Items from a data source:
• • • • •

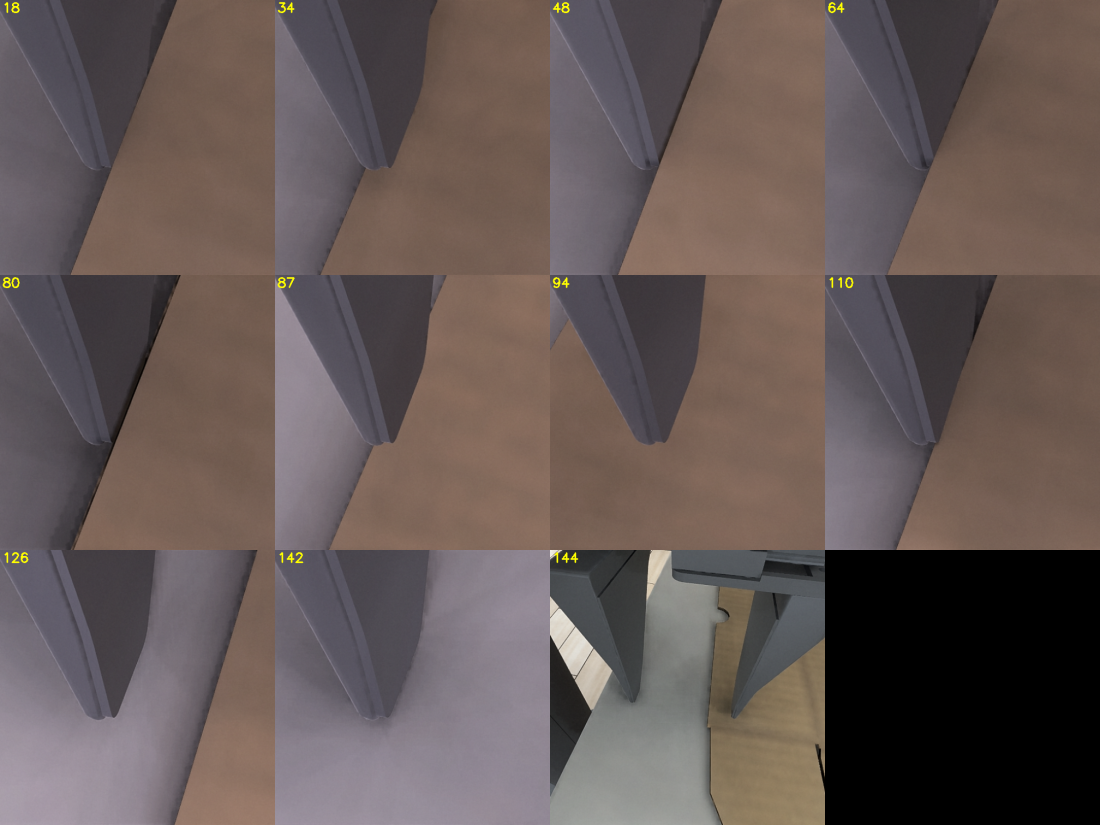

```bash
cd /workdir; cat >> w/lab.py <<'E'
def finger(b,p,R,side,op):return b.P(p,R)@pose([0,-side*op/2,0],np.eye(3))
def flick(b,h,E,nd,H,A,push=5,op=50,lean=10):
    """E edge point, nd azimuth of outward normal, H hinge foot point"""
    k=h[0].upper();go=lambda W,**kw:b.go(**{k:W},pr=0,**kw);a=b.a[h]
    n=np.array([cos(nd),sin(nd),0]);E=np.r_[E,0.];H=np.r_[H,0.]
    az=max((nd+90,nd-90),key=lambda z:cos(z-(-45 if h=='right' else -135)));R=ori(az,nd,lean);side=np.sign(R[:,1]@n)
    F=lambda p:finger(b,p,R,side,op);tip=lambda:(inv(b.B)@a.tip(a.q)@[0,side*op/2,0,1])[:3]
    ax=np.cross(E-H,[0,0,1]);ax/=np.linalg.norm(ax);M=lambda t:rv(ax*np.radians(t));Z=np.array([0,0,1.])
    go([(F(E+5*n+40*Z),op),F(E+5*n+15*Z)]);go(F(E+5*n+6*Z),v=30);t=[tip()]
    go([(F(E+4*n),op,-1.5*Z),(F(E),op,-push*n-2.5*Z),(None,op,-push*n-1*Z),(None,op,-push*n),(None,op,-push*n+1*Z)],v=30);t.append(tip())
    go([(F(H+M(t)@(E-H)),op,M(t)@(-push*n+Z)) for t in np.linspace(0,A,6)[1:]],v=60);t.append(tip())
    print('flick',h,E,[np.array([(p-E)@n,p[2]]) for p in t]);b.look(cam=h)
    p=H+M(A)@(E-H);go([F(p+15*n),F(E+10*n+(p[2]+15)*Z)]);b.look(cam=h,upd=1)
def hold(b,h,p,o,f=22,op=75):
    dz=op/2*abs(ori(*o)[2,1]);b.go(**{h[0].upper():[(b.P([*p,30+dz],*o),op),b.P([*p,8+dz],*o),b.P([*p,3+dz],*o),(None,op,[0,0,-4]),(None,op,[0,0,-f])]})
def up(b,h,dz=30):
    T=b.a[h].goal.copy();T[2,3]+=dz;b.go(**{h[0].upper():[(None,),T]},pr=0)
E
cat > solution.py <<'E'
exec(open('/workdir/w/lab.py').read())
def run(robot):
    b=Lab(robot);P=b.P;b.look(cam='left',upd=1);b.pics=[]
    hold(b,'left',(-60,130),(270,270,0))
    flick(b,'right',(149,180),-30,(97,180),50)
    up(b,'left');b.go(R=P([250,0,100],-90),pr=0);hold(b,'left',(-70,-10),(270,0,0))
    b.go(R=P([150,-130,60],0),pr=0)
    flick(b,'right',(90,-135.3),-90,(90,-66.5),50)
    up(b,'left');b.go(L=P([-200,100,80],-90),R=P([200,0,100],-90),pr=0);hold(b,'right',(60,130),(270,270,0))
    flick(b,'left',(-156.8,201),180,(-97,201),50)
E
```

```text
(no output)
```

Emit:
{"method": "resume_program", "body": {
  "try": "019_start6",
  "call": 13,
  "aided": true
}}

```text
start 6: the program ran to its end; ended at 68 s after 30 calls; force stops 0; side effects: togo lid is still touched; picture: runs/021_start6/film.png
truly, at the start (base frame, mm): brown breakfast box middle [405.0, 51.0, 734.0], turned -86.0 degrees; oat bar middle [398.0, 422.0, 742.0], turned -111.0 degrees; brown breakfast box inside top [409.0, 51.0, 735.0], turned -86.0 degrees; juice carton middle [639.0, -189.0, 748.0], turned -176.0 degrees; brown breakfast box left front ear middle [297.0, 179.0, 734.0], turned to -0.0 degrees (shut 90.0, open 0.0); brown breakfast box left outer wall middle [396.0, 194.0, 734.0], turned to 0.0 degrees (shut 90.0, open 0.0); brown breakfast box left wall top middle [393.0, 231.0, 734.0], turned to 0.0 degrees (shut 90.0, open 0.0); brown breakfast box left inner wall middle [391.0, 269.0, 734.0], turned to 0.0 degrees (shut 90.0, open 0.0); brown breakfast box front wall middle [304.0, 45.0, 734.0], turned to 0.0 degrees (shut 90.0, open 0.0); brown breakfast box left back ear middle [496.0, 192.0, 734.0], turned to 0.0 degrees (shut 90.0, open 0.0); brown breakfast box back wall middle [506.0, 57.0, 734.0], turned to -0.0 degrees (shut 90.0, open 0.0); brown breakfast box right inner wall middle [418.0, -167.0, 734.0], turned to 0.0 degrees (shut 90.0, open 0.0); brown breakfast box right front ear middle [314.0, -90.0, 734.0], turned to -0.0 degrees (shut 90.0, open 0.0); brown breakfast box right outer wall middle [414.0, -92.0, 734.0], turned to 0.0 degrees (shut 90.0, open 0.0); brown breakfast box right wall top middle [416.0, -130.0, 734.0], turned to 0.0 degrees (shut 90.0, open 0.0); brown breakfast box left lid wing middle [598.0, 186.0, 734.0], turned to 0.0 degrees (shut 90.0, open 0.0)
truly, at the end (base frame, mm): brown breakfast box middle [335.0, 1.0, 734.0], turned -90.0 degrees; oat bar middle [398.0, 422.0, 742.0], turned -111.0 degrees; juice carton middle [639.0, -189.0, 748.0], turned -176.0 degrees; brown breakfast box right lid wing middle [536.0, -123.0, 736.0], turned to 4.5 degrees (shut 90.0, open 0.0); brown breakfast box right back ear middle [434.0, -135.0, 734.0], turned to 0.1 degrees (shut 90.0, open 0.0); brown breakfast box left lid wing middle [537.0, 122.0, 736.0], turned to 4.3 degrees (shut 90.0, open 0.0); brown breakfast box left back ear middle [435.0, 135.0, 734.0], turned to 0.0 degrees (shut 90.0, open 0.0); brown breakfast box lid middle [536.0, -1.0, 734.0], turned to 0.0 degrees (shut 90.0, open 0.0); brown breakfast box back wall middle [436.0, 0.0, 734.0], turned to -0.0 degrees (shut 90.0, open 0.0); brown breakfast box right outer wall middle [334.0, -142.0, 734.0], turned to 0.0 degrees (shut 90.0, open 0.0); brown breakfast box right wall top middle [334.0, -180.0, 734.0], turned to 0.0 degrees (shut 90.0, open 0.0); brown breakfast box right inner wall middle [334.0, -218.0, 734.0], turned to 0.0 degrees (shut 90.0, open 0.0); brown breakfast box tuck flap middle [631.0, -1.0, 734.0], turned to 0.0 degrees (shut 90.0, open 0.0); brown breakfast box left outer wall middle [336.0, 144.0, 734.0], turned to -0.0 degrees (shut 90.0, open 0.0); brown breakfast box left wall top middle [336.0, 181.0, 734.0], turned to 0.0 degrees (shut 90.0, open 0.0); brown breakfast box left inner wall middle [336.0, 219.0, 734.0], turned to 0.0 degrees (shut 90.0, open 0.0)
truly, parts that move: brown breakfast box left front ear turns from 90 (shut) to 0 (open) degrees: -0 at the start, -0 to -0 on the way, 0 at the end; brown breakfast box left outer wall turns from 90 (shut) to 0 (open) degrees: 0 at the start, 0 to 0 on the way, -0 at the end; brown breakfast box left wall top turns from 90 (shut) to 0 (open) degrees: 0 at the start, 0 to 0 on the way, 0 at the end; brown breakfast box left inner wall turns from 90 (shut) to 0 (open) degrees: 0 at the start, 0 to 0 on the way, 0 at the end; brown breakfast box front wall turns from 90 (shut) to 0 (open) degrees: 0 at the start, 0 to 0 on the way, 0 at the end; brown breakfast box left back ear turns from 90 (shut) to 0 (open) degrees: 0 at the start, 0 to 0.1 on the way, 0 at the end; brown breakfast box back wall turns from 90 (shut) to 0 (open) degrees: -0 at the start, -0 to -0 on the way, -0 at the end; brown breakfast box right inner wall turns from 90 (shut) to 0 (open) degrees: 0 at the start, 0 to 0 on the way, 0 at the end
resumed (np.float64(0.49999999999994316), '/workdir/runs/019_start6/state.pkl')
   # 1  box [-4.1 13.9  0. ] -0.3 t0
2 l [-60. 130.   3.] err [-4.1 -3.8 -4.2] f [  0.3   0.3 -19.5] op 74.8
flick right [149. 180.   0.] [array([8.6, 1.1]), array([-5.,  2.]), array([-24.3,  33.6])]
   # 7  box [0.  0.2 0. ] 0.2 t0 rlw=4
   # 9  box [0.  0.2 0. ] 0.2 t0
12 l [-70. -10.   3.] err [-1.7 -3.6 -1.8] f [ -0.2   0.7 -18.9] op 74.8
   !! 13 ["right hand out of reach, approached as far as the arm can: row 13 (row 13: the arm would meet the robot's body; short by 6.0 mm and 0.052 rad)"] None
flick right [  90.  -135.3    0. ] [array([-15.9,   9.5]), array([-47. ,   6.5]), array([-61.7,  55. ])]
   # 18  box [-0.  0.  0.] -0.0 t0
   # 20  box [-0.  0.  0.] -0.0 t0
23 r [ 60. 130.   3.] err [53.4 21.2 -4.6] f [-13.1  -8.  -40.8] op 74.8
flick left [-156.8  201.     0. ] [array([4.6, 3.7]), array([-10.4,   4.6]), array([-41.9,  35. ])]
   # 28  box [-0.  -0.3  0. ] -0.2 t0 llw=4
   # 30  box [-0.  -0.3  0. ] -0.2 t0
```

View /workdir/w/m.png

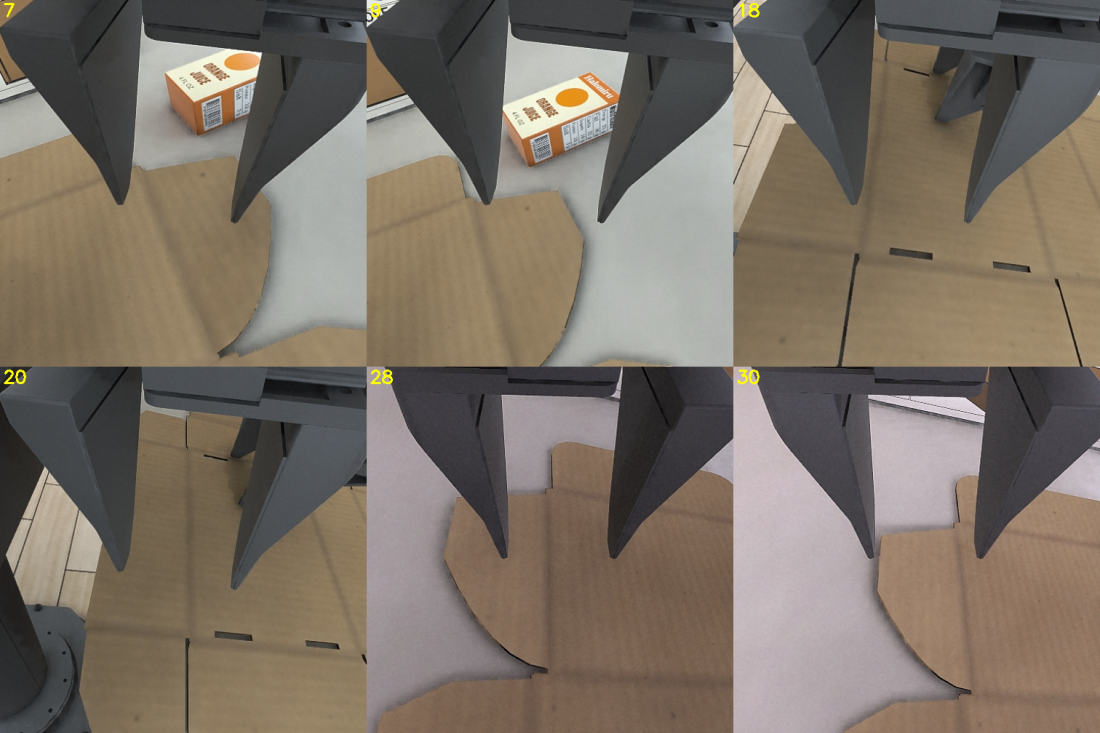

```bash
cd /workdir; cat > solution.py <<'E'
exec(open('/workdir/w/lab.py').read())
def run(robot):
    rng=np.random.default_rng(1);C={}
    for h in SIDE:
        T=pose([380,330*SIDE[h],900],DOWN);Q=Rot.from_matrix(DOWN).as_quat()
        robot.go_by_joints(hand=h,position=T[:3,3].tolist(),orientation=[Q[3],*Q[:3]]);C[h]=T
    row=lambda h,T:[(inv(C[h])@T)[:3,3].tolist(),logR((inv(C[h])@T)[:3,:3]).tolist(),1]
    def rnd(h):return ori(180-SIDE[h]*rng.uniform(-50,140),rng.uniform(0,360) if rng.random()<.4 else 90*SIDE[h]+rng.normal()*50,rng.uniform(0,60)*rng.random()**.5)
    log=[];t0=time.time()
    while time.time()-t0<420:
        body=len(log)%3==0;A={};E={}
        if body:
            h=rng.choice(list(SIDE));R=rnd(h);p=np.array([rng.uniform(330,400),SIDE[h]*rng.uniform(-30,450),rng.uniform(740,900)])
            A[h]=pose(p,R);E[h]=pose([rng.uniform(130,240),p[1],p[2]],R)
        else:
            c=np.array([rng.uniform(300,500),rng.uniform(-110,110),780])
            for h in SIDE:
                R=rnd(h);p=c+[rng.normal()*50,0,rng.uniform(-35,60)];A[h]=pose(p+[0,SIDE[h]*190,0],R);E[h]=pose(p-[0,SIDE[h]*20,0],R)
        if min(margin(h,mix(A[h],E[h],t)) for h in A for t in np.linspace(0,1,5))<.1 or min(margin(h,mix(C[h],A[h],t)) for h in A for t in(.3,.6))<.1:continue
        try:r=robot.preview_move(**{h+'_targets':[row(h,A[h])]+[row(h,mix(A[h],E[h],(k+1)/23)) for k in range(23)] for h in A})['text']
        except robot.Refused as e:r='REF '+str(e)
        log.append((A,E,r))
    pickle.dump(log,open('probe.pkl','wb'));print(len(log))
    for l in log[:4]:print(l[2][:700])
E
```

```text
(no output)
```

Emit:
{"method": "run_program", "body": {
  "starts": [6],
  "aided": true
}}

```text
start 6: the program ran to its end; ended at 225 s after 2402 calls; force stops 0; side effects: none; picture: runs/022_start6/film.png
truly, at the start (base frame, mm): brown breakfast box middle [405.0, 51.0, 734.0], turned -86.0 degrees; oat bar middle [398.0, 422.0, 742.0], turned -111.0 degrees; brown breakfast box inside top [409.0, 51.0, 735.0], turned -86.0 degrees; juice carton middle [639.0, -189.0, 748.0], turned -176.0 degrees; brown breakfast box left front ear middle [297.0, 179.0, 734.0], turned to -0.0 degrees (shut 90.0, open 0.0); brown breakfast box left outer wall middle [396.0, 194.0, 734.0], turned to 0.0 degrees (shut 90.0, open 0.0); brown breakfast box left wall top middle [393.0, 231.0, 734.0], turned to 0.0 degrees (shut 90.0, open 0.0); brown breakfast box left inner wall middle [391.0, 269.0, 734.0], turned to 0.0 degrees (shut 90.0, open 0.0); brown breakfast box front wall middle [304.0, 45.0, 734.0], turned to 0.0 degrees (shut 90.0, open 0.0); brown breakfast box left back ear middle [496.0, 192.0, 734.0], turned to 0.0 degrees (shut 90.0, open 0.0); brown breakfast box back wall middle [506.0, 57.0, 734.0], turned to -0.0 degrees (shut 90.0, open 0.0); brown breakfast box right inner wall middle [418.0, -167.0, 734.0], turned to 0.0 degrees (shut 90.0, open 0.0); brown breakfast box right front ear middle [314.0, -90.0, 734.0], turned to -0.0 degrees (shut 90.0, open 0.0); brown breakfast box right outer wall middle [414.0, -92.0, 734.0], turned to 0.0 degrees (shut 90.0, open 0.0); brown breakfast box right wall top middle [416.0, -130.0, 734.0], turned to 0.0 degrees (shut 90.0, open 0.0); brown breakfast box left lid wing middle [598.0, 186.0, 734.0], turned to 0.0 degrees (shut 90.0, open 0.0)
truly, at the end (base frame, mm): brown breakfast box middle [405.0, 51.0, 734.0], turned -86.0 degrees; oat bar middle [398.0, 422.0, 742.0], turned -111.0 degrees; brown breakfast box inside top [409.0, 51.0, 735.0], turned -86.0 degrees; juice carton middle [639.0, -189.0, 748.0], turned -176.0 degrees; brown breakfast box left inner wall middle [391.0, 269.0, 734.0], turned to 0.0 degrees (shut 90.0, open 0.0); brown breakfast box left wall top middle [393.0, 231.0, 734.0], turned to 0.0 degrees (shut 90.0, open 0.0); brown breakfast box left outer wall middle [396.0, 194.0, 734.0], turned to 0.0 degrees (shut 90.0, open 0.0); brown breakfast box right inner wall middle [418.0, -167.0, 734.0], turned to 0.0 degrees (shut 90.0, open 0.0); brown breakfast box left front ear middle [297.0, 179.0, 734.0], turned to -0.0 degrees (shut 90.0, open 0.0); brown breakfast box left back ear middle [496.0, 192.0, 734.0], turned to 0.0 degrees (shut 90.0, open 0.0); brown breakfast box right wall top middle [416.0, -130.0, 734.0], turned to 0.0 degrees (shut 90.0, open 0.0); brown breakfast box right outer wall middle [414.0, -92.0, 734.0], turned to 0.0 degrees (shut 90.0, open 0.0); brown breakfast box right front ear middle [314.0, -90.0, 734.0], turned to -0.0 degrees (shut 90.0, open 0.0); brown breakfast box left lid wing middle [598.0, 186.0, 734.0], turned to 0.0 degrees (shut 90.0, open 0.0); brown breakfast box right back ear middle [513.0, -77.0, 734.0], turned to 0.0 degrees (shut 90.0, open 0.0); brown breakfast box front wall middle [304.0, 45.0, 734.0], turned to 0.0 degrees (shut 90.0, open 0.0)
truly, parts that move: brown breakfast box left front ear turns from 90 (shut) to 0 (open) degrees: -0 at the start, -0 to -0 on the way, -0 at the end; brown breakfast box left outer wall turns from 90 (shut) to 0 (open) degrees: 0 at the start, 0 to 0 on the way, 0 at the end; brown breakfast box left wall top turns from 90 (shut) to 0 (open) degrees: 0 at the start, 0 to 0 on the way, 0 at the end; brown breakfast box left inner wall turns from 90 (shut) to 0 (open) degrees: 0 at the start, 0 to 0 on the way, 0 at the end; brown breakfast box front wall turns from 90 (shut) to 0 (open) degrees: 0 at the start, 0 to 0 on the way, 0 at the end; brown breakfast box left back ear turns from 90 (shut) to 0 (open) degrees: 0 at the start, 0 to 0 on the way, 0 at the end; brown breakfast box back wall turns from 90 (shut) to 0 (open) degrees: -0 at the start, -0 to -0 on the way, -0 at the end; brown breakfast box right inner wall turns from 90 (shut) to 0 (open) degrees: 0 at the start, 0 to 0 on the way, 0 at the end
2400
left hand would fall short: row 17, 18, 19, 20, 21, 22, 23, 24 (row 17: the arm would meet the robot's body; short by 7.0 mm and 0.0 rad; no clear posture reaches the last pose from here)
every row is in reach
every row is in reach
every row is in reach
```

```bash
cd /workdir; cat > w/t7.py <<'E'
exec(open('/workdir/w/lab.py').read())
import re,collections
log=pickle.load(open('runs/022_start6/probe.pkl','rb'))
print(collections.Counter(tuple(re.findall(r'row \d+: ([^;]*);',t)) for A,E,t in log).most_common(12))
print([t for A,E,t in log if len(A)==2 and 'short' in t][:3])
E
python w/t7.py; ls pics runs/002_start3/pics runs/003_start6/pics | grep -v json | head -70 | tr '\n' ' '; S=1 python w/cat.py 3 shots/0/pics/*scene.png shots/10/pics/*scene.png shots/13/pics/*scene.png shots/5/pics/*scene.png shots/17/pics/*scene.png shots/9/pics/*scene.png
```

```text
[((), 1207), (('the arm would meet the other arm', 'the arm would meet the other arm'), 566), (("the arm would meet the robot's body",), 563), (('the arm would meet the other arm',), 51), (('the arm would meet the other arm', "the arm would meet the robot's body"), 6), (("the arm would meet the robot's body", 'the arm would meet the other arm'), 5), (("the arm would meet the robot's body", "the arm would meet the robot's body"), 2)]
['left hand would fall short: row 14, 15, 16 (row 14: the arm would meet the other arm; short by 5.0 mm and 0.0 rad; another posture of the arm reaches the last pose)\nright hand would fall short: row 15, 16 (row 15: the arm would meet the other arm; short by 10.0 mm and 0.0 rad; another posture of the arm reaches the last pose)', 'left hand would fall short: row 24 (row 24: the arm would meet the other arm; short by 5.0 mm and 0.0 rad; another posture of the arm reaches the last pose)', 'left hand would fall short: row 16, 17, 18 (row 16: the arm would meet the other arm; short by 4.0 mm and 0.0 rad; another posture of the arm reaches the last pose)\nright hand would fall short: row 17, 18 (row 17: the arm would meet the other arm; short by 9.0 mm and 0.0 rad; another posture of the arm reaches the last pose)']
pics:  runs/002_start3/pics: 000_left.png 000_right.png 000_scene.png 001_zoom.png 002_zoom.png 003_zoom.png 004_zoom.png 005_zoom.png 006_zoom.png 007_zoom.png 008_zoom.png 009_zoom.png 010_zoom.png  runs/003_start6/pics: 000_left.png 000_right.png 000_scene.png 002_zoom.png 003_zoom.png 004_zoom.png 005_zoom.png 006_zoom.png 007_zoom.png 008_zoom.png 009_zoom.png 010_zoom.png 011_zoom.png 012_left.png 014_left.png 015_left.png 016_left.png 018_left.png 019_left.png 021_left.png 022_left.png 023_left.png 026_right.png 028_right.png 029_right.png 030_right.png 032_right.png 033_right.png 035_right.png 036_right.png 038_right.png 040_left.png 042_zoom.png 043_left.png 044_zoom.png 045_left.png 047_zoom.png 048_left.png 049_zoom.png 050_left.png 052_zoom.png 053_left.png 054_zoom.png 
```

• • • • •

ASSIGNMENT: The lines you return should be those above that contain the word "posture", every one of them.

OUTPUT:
left hand would fall short: row 17, 18, 19, 20, 21, 22, 23, 24 (row 17: the arm would meet the robot's body; short by 7.0 mm and 0.0 rad; no clear posture reaches the last pose from here)
['left hand would fall short: row 14, 15, 16 (row 14: the arm would meet the other arm; short by 5.0 mm and 0.0 rad; another posture of the arm reaches the last pose)\nright hand would fall short: row 15, 16 (row 15: the arm would meet the other arm; short by 10.0 mm and 0.0 rad; another posture of the arm reaches the last pose)', 'left hand would fall short: row 24 (row 24: the arm would meet the other arm; short by 5.0 mm and 0.0 rad; another posture of the arm reaches the last pose)', 'left hand would fall short: row 16, 17, 18 (row 16: the arm would meet the other arm; short by 4.0 mm and 0.0 rad; another posture of the arm reaches the last pose)\nright hand would fall short: row 17, 18 (row 17: the arm would meet the other arm; short by 9.0 mm and 0.0 rad; another posture of the arm reaches the last pose)']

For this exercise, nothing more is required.